Una taza XL

RELATO - Manuel Valls Gordejo

Entra todas las mañanas en el ascensor y encuentra el mismo olor a tabaco. Alguien fuma allí dentro. En una de las paredes del habitáculo, junto a la botonera que va desde la B de bajo hasta el 7 del séptimo piso, hay un cartelito, quizá demasiado pequeño, en el que aparece un cigarrillo tachado, una señal de prohibición que prohíbe fumar. Se entiende. Hay que ser tonto para no entenderlo. Hay que ser un maleducado o un imbécil para fumar allí. Pero alguien fuma. Él se lo cuenta a su pareja y ella encoge los hombros. Total, dice, nosotros estamos en el tercero y tampoco tardamos tanto en llegar abajo, yo aguanto el olor sin problema. Pero él se desespera: no es una cuestión de aguantar, es una cuestión de Respeto. Respeto con R. Y siente una angustia feroz producida por la injusticia y la impotencia. La cosa no es para tanto, dice ella mientras saborea el café mañanero en una taza muy grande, una taza XL, si es que existen tallas para las tazas. Él diseña un plan de vigilancia. Pasa sus ratos libres en el portal sentado en una silla plegable, tomando café (detalle algo contraproducente) y leyendo una antología de poemas de Leopoldo María Panero que en algún momento le ha llevado a plantearse el sentido del sencillo hecho de respirar (algo contraproducente también). Muchos vecinos sufren un sobresalto cuando encuentran, al salir distraídos del ascensor, esa figura inquisidora y malencarada. Un hombre que lleva una bici: el tipo aparenta una juventud que sus ojos desmienten.
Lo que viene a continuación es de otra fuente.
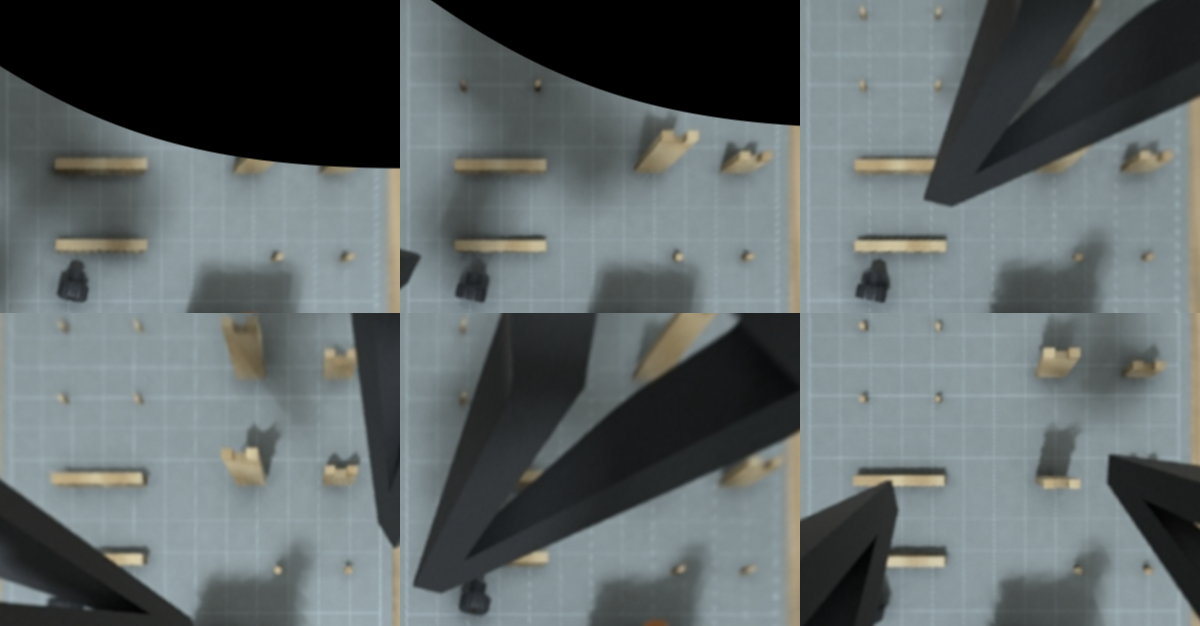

Pasa deprisa murmurando buenas tardes o días o simplemente buenas. Un matrimonio de ancianos agotados que salen agarrados de la mano y saludan a pesar del susto inicial. Un niño que atraviesa el portal duplicando la velocidad punta de Flash. Una pareja que se besa mientras camina y ni siquiera advierte la presencia del vigilante. Varios matrimonios de edad media cargados con bolsas de supermercado en una mano y bolsas de resignación en la otra. Él adora a estos últimos: en primer lugar porque comprueba que no son los fumadores y en segundo porque desea llegar a ser como ellos algún día y alcanzar ese estado de seguridad imperturbable, de calma absoluta. Habla de todos ellos con su pareja. Su respuesta es siempre la misma, se encoge de hombros, sonríe a medias y sorbe bebidas calientes en su taza XL. Y él, como no consigue de día encontrar al infractor, decide velar por las noches. Pero resulta ser un vigilante nocturno deplorable porque no aguanta despierto más allá de la una, cuando se mete en la cama derrotado por su propia debilidad. En el desayuno su pareja bebe café negro en la taza XL y encoge los hombros mientras le recomienda calma con mucha calma.

Una noche se queda tan dormido que abre los ojos en la silla plegable a las cinco y media. El motor del ascensor suena. Se abre la puerta y aparece su pareja. Anda, venga, sube, dice ella con el abrigo puesto. El ascensor huele intensamente a tabaco. Ya de mañana, en la cocina, desayunan. Él no dice nada. Ella sorbe café negro en su taza XL. La taza lleva impreso un texto que reza: “Para la chica más guapa de la oficina”.